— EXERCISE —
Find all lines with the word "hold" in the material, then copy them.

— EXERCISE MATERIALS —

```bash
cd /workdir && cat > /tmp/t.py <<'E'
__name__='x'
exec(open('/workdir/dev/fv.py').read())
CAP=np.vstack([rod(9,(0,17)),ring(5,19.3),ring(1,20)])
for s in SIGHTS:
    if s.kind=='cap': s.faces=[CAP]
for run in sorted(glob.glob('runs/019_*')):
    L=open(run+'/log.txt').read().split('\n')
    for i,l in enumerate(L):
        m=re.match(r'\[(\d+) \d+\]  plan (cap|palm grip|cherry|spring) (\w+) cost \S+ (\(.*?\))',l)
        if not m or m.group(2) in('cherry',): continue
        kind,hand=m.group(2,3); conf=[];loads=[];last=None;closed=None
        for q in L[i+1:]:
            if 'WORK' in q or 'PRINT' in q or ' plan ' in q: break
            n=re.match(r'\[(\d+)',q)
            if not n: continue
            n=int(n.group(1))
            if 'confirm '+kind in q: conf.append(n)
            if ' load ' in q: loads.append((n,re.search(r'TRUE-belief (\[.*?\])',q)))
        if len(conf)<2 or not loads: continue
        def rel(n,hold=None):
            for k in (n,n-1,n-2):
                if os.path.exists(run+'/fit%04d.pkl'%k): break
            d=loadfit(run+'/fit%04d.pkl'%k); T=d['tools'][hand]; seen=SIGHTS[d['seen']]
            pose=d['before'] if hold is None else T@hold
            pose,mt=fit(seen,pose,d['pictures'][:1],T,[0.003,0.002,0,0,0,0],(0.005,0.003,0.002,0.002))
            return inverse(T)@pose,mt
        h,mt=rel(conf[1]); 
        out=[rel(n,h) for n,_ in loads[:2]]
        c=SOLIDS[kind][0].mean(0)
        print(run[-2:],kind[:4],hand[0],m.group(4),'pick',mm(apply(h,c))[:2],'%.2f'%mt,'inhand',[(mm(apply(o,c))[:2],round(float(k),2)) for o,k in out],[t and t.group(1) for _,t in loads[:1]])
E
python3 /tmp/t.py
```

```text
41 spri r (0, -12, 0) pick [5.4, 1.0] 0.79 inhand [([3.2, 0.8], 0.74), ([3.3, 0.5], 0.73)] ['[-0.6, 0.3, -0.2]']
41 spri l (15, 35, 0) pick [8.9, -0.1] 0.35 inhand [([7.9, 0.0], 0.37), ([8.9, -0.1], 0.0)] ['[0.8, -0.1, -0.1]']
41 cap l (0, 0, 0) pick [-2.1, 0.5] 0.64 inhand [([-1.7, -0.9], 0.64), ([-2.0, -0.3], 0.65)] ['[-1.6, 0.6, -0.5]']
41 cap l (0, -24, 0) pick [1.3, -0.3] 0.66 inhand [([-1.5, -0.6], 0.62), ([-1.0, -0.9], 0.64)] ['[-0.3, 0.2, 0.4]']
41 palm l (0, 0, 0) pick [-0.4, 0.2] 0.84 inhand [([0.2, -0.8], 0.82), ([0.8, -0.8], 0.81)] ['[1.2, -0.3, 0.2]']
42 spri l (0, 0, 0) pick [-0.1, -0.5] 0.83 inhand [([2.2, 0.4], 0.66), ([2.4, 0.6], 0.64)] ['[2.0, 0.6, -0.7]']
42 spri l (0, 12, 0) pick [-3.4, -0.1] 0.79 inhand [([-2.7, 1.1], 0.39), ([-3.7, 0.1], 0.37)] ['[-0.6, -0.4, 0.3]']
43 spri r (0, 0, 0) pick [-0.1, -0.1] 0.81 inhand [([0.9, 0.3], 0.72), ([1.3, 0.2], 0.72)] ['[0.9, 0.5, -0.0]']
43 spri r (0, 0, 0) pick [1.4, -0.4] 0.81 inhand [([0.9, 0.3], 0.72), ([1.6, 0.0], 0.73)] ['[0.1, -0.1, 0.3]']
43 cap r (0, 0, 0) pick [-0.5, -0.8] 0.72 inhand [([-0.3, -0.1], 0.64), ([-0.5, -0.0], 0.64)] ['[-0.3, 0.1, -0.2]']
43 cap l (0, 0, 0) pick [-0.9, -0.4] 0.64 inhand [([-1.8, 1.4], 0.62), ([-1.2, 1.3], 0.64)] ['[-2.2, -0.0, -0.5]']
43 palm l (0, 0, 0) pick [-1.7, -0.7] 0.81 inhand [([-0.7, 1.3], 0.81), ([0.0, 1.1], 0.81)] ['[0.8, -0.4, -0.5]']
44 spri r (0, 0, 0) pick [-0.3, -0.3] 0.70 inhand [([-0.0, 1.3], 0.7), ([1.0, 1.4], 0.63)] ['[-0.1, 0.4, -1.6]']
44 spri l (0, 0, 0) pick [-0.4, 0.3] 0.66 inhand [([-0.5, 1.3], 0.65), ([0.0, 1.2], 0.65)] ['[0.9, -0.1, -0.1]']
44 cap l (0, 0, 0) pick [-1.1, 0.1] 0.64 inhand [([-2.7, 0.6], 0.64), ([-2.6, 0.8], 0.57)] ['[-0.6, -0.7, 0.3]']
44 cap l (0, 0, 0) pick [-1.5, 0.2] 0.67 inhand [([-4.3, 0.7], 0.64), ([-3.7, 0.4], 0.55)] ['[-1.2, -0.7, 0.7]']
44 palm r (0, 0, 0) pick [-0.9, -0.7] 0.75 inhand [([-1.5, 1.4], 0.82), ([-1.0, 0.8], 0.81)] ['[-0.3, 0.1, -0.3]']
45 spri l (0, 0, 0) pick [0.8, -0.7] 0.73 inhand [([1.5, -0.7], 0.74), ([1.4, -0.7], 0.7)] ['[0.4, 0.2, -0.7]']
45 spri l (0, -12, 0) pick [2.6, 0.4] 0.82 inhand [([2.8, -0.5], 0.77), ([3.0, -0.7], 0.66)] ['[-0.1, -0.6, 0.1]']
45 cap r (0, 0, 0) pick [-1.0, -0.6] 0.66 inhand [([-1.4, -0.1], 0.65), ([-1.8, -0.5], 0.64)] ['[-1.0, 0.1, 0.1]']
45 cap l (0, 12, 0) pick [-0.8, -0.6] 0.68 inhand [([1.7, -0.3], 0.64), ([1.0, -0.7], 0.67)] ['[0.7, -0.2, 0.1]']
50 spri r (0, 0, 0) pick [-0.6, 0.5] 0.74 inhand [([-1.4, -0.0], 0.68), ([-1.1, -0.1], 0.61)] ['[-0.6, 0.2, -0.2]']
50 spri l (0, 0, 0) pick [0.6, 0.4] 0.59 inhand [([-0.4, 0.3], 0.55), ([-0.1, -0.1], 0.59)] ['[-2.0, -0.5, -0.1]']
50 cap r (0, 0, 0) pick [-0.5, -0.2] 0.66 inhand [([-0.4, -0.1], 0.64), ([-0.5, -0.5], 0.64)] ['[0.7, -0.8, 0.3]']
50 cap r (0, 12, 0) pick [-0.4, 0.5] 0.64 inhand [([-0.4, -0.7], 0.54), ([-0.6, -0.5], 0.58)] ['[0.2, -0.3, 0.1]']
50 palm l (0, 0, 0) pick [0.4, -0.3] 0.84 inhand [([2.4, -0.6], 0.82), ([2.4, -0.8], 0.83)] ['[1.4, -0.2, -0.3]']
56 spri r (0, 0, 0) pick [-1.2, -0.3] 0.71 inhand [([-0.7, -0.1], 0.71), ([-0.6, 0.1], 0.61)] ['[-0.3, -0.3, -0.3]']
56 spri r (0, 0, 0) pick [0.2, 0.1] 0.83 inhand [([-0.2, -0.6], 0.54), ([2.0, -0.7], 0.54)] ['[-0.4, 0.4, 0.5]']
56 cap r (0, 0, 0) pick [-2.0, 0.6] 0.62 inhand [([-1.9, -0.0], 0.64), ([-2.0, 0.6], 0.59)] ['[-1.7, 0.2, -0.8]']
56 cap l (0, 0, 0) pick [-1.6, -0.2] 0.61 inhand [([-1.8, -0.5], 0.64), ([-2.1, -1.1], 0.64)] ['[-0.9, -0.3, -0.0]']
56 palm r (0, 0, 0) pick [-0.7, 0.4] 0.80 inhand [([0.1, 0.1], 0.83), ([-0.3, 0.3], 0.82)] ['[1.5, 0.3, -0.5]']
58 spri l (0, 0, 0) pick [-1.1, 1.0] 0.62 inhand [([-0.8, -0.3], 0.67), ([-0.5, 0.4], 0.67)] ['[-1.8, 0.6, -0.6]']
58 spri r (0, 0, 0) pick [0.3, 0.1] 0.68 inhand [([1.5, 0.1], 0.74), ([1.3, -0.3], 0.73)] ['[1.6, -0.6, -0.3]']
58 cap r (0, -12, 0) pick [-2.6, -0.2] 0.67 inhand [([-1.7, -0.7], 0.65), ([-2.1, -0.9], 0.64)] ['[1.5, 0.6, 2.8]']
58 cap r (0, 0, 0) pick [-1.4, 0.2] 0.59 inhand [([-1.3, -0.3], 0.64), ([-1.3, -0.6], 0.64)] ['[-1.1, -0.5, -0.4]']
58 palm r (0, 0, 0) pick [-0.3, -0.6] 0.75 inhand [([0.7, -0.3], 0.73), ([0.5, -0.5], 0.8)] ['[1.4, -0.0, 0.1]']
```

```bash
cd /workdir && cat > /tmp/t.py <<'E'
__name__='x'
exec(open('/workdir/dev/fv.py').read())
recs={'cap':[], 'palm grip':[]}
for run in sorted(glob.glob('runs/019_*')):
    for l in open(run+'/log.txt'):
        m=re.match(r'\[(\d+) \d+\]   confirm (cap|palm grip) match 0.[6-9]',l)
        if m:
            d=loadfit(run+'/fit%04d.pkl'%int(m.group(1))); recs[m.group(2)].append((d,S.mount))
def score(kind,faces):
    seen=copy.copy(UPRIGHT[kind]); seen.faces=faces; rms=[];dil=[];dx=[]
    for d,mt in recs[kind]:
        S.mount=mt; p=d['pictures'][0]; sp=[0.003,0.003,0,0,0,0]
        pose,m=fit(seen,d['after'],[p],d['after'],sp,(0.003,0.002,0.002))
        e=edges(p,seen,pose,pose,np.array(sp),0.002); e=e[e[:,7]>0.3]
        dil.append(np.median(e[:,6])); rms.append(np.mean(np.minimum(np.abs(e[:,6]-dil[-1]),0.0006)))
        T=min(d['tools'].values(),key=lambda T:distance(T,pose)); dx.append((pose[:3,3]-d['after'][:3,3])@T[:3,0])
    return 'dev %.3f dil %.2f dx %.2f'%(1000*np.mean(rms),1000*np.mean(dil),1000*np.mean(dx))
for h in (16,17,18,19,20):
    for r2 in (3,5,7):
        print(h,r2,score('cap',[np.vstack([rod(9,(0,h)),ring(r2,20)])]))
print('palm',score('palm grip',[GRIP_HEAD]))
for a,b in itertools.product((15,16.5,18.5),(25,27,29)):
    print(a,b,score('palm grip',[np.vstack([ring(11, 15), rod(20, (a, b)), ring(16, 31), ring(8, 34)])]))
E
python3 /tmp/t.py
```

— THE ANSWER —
        def rel(n,hold=None):
            pose=d['before'] if hold is None else T@hold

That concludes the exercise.